FIG 2After the time at risk, the gut microbiota of cases and controls differ primarily in their relative abundance of Enterococcus. The 10 most abundant bacterial taxa are shown in controls (top) and cases (bottom), at the time of admission (left), and following matched time at risk (right). Cases and controls did not differ in their admission microbiota (left). After the time at risk, the gut microbiota of cases were enriched with Enterococcus relative to control (P < 0.01, mvabund), but otherwise did not differ in their community composition (P > 0.05 for all other taxa, mvabund).
FIG 3With the exception of Enterococcus, gut communities of VRE-infected and uninfected patients do not differ. When we excluded Enterococcus OTU enriched in VRE-infected patients, we found no remaining difference in bacterial community composition, either visually (principal-component analysis) or via permutation testing (P = 0.12 by PERMANOVA).
FIG 4Rapid and dramatic change in gut microbiota among hospitalized patients. We calculated the dissimilarity between admission and subsequent (index, time at risk) gut communities in both cohorts with Jaccard distance. Both cases and controls exhibited rapid changes in gut communities during hospitalization, with Jaccard distance changing at an exponential rate. Cases and controls did not differ from each other in temporal disruption of gut microbiota. Dashed lines in the figure represent the 95% confidence interval for predicted mean Jaccard distance (inner ribbon) and predicted Jaccard distance for an individual subject (outer ribbon).

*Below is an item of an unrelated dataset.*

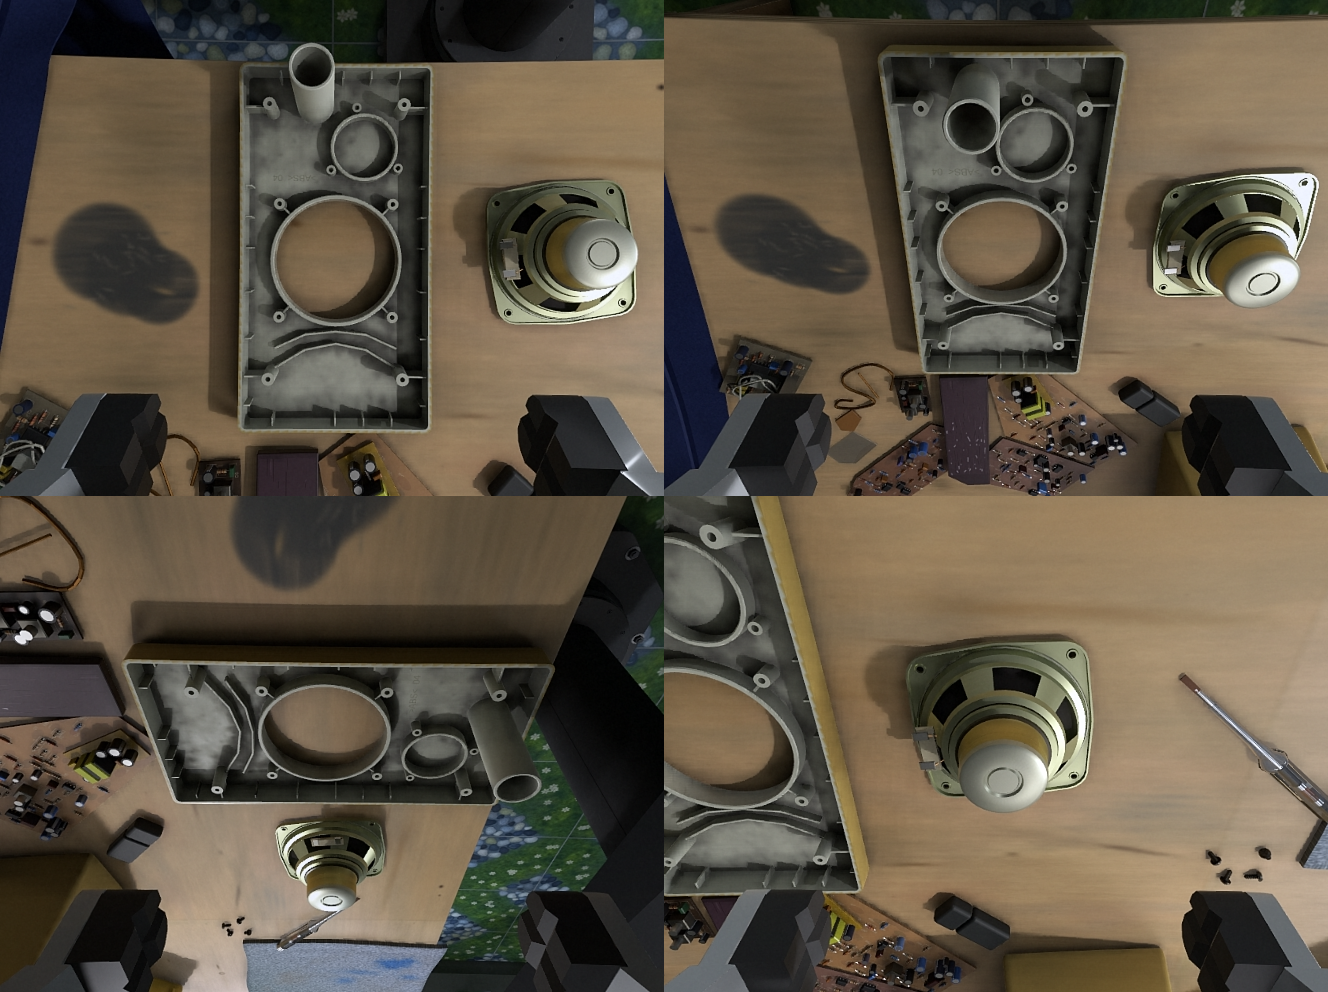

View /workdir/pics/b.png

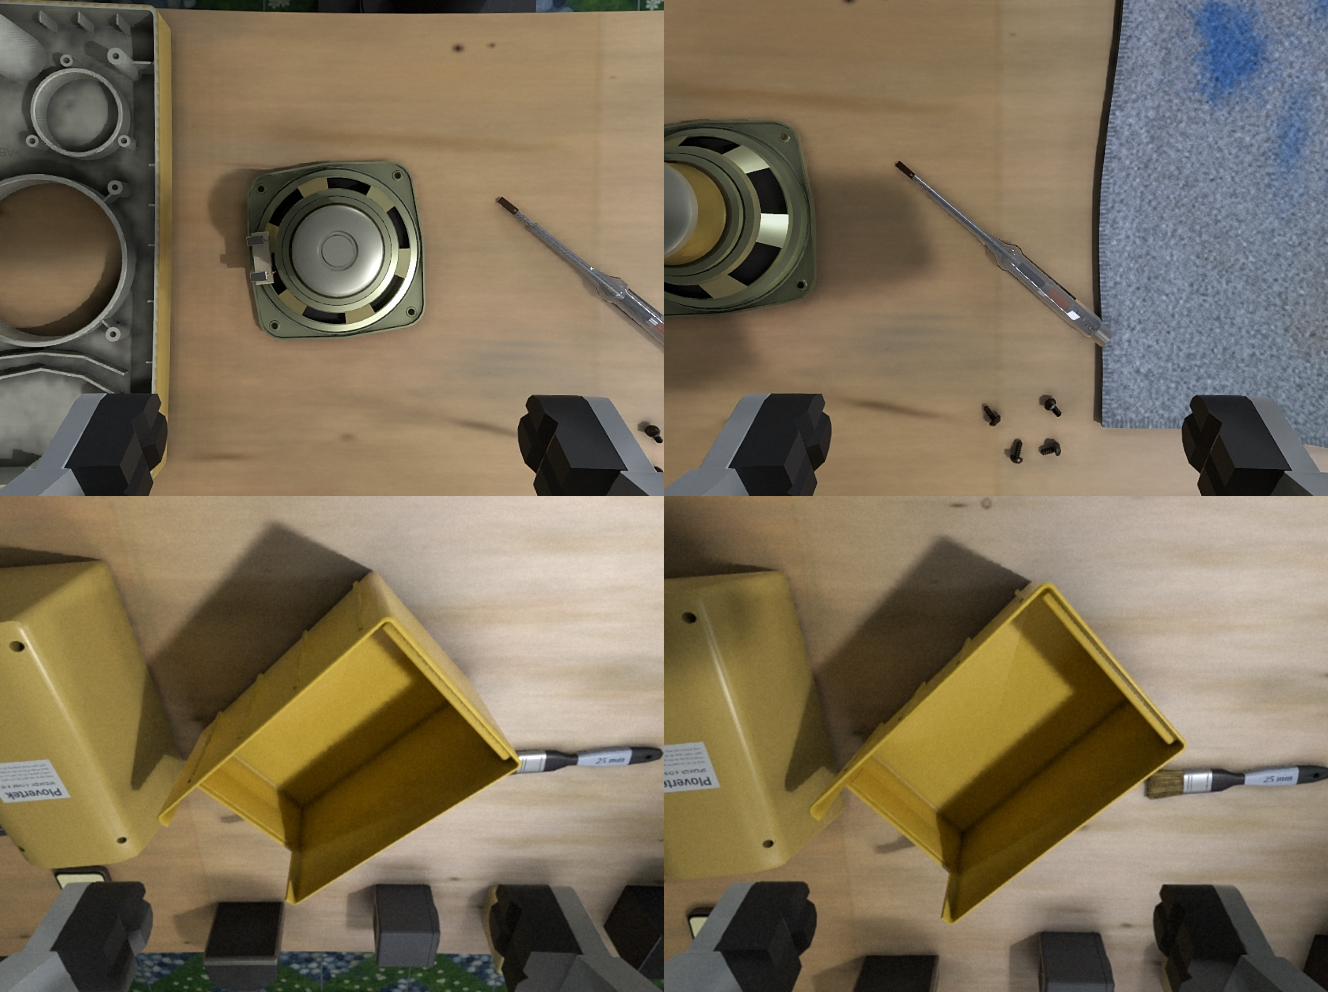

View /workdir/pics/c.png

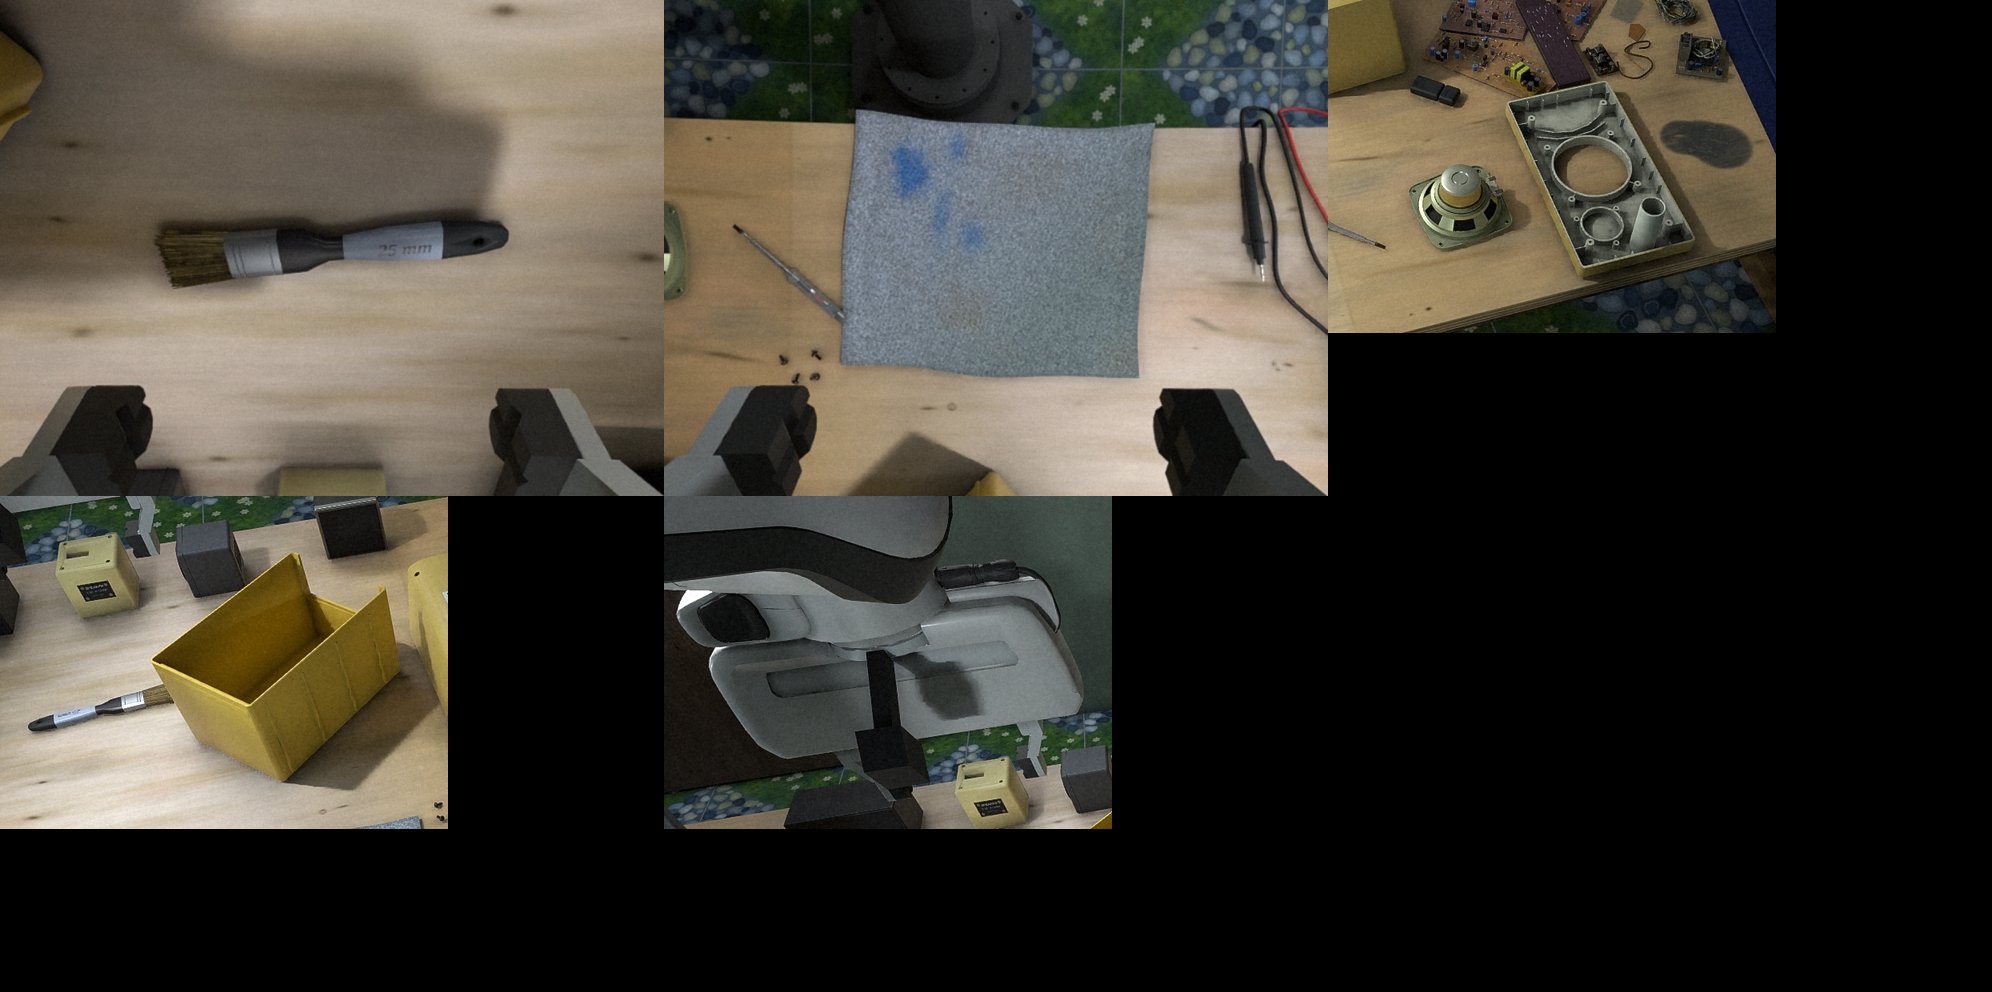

FIG 5Presence of Blautia species on admission is predictive of decreased Enterococcus abundance at the time of VRE acquisition. A random forest regression model identified seven OTUs present on admission that predicted subsequent relative abundance of Enterococcus spp. Of these, the presence of Enterobacteriaceae spp., Lactobacillus spp., and Blautia spp. were significant predictors of the final relative abundance of Enterococcus spp.. Only Lactobacillus spp. and Blautia spp. remained significant after correcting for multiple testing. Significance was determined using the Mann-Whitney U test controlled for multiple comparisons.